Foto: Richard Misrach – Albuquerque, New Mexico, 1983

Por Eduardo Muylaert.

Já fui Atget, já fui Brassaï, já fui Lee Friedlander, na minha pretensiosa fantasia, claro. Esses modelos – já clássicos – da fotografia em branco e preto nunca sairão do meu DNA. Tantas fotos de qualquer dos três que eu queria ter feito…

Mas a foto que eu queria mesmo ter feito, de verdade, é esse trabalho de Richard Misrach, detalhe de uma pintura a óleo da coleção do Museu de Arte da Universidade do Novo México, em Albuquerque.

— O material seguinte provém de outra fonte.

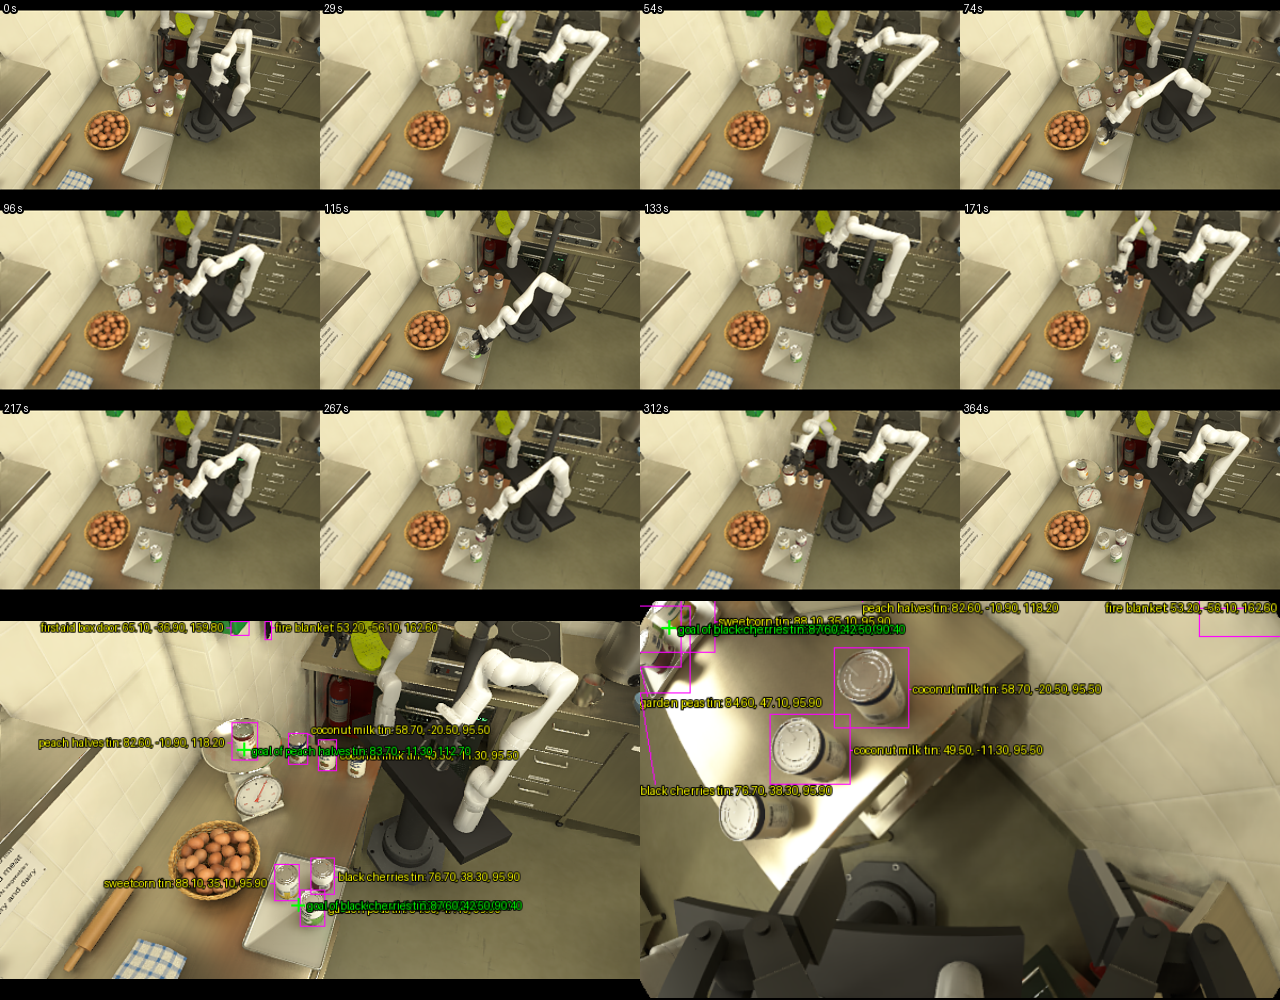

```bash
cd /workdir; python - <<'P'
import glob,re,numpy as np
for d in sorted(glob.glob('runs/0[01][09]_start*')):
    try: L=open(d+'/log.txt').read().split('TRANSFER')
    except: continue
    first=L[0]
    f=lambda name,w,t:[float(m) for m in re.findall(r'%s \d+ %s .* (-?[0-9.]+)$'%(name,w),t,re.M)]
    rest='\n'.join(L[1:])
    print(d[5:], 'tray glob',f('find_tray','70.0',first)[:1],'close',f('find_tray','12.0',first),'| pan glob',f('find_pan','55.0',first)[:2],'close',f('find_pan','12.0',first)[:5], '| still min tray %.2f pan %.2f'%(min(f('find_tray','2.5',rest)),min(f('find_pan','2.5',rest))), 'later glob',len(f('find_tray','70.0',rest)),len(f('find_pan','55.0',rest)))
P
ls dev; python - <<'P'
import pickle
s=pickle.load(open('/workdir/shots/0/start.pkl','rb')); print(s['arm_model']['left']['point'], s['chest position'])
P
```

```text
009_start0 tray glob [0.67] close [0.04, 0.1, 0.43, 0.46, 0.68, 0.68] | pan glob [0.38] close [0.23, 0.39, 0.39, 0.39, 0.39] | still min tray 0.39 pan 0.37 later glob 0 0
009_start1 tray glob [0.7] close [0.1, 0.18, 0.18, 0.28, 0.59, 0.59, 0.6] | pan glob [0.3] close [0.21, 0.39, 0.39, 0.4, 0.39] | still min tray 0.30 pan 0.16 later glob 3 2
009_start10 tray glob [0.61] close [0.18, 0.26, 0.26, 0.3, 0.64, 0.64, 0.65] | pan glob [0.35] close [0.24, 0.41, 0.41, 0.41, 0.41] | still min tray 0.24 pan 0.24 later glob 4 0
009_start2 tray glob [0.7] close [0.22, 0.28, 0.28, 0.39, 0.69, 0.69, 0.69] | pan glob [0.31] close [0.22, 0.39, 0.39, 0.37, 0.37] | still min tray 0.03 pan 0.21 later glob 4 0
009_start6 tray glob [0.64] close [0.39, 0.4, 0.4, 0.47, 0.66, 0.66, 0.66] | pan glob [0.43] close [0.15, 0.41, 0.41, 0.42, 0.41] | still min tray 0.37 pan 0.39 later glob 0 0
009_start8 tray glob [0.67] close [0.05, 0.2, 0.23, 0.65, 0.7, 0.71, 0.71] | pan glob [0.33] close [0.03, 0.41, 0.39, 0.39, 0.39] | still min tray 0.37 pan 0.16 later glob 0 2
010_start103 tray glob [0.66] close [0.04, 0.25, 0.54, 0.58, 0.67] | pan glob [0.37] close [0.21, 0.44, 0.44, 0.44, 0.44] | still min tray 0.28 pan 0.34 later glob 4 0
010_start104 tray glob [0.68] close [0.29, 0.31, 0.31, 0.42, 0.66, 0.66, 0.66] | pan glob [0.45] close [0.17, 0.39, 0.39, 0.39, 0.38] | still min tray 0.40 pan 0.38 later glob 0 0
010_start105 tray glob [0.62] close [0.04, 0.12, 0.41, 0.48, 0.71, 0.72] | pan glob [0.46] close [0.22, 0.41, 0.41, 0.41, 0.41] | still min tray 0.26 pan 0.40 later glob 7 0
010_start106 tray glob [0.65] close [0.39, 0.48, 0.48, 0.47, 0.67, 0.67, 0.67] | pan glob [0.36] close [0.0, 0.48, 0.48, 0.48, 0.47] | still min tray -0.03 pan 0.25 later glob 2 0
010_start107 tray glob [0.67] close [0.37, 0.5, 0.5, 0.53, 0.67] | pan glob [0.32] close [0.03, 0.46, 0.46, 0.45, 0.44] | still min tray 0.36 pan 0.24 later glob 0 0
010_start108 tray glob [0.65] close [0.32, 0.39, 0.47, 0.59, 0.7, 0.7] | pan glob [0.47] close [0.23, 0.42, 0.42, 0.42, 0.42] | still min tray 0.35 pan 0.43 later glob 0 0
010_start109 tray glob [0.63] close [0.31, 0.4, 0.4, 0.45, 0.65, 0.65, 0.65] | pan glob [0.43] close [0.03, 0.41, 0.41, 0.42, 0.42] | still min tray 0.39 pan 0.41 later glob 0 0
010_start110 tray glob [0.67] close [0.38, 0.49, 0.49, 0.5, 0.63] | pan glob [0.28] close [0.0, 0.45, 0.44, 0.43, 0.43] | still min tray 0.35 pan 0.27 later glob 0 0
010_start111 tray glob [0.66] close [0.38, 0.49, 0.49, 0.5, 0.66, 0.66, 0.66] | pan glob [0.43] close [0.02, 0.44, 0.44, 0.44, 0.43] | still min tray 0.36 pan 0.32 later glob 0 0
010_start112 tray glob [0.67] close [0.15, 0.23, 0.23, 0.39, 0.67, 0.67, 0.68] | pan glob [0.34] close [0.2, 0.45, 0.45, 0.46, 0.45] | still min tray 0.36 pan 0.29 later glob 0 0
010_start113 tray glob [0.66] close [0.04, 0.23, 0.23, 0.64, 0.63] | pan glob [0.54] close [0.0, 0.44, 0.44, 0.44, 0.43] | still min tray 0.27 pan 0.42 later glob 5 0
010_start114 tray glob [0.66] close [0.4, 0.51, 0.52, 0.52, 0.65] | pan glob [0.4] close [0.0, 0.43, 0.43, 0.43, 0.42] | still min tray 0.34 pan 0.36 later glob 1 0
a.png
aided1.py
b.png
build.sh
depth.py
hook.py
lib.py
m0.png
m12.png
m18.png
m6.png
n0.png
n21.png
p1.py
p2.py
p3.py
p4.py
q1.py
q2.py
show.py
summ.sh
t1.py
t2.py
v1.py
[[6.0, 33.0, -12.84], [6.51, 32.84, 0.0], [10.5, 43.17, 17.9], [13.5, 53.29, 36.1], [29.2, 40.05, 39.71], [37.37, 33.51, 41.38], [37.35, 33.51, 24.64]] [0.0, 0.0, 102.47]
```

Misrach nasceu em Los Angeles, Califórnia, em 1949. Foi um dos pioneiros, nos anos 70, da revalorização da cor na fotografia e do uso de ampliações de tamanho comparável às grandes pinturas dos museus.

Seus trabalhos mais conhecidos são sobre a intervenção humana na paisagem. Os Desert Cantos, de exuberante beleza, retratam áreas desertas atingidas por experiências nucleares e outras formas de devastação, com forte conteúdo de denúncia. Já o mais divulgado, On the Beach, traça uma perspectiva aérea do frágil ser humano interagindo com a imensidão do mar

A foto que eu queria ter feito faz parte do livro Pictures of Paintings, de 2003, completamente esgotado, como quase todos os livros de Misrach. É um detalhe da pintura a óleo Alegoria do Amor Virtuoso, de Antiveduto Grammatica, pintor do proto-barroco italiano que viveu de 1571 a 1610. Misrach a fotografou com luz natural, numa câmera 8×10, sem se importar com os reflexos que passam a integrar a foto.

Como observa Craig Owens, “alegoria não é hermenêutica. Ao contrário, ela adiciona outro significado à imagem”. As fotografias de detalhes de obras de arte de Misrach formulam um léxico de valores culturais como raça, gênero, religião e poder.

Rompendo as barreiras entre a prática tradicional da documentação e as recentes estratégias de arte de apropriação, esse trabalho de Richard Misrach levanta importantes questões relativas à própria representação.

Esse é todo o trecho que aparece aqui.